Moreover, even if Mr. Tift did indeed make the statements attributed to him by Mr. Small, neither the majority nor the Bloomfield Court takes into account the fact that the Journal (and Mr. Small) reflect that another convention member, Mr. Key, had proposed virtually identical language the previous day, seeking to add the right to access the courts as an explicit part of the due process clause. Journal, supra at 104-105. While his resolution on July 23, 1877 did not prevail, it is no stretch to conclude that the convention members who approved Mr. Tift’s resolution on July 24, the very next day, see id. at p. 119, must have remembered the concerns raised by Mr. Key (implicit in his resolution and explicitly “reported” by Mr. Small, who claimed that Mr. Key expressed concern that this right was “not too well guarded, and . . . occur to me as necessary to follow” the due process language. Small, A Stenographic Report, supra at 82). There is thus no basis to conclude that the convention’s approval of Mr. Tift’s stand-alone right to access the courts paragraph was based solely on the reason Mr. Small claims was set forth by Mr. Tift.

I respectfully disagree with the majority that OCGA § 9-11-68 (b) (1) does not violate Art.

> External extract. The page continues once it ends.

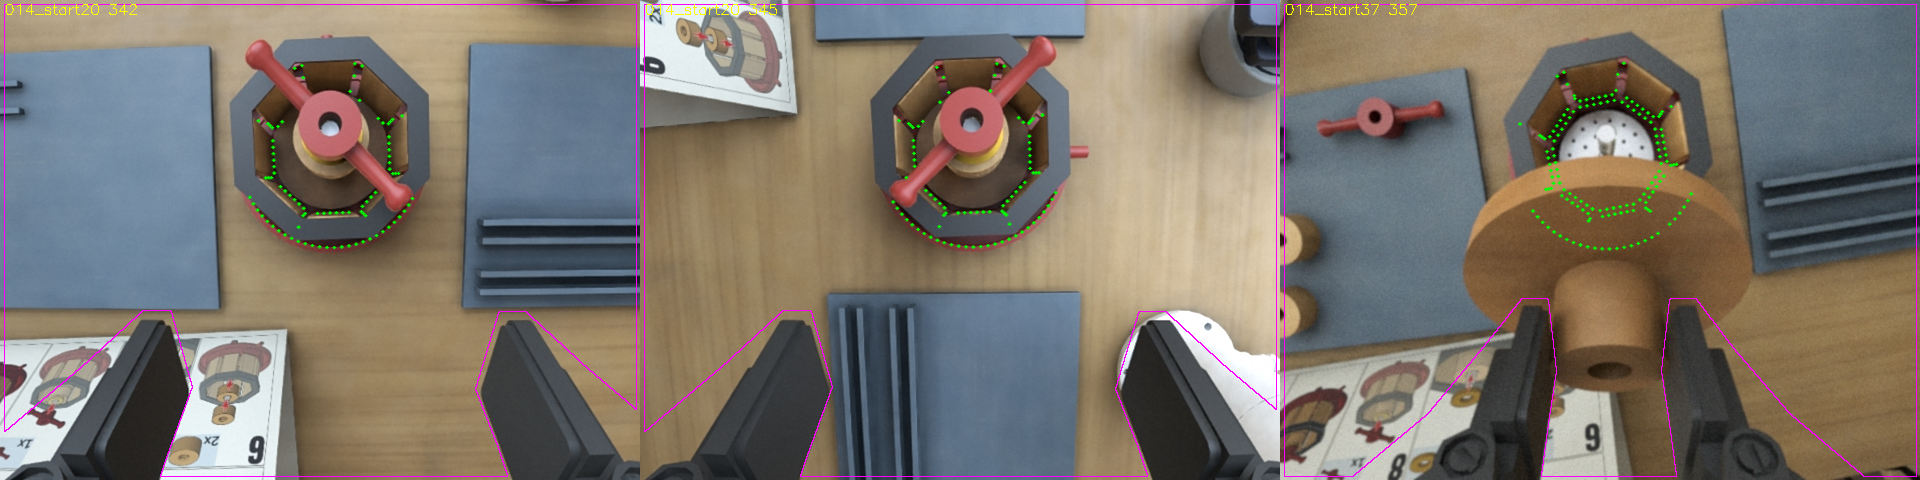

I, Sec. I, Par. XII. Unlike parties subject to statutory penalties under OCGA §§ 9-15-14 and 13-6-11 because of their own actions in bringing frivolous suits or behaving stubbornly and unreasonably when litigating matters in the courts, OCGA § 9-11-68 (b) (1) penalizes plaintiffs with meritorious causes of action for an impossibility, namely, their failure to see into the future so as to calculate the precise amount a factfinder may award them for the damages they reasonably believed they sustained at the hands of the defendants. Yet this impossible act is required of plaintiffs by OCGA § 9-11-68 (b) (1) in order for them to decide whether to accept or reject a defendant’s settlement offer; this same impossibility applies to defendants under OCGA § 9-11-68 (b) (2). No party intending to file a cause of action in tort can foresee whether she will recover “enough” money to avoid the effect of OCGA § 9-11-68 (b) (1). The chilling consequence of the impossible task OCGA § 9-11-68 (b) (1) places on a person contemplating accessing a court to prosecute his or her legitimate cause of action is amply demonstrated by the facts in this case, in which plaintiffs, stung by the negative comments broadcast throughout metro Atlanta by the father of an unhappy customer, now face paying a staggering $53,087.15 in attorney fees and expenses because of the legal redress they sought. OCGA § 9-11-68 (b) (1) does not merely “set forth certain circumstances under which attorney’s fees may be recoverable” as the majority holds, Maj. Op., p. 28: rather, as the trial court correctly held, OCGA § 9-11-68 (b) (1) serves to impede, if not outright deter, plaintiffs with meritorious causes of action from filing suit to obtain judicial resolution of their grievances because of the financial peril in which that statute places them.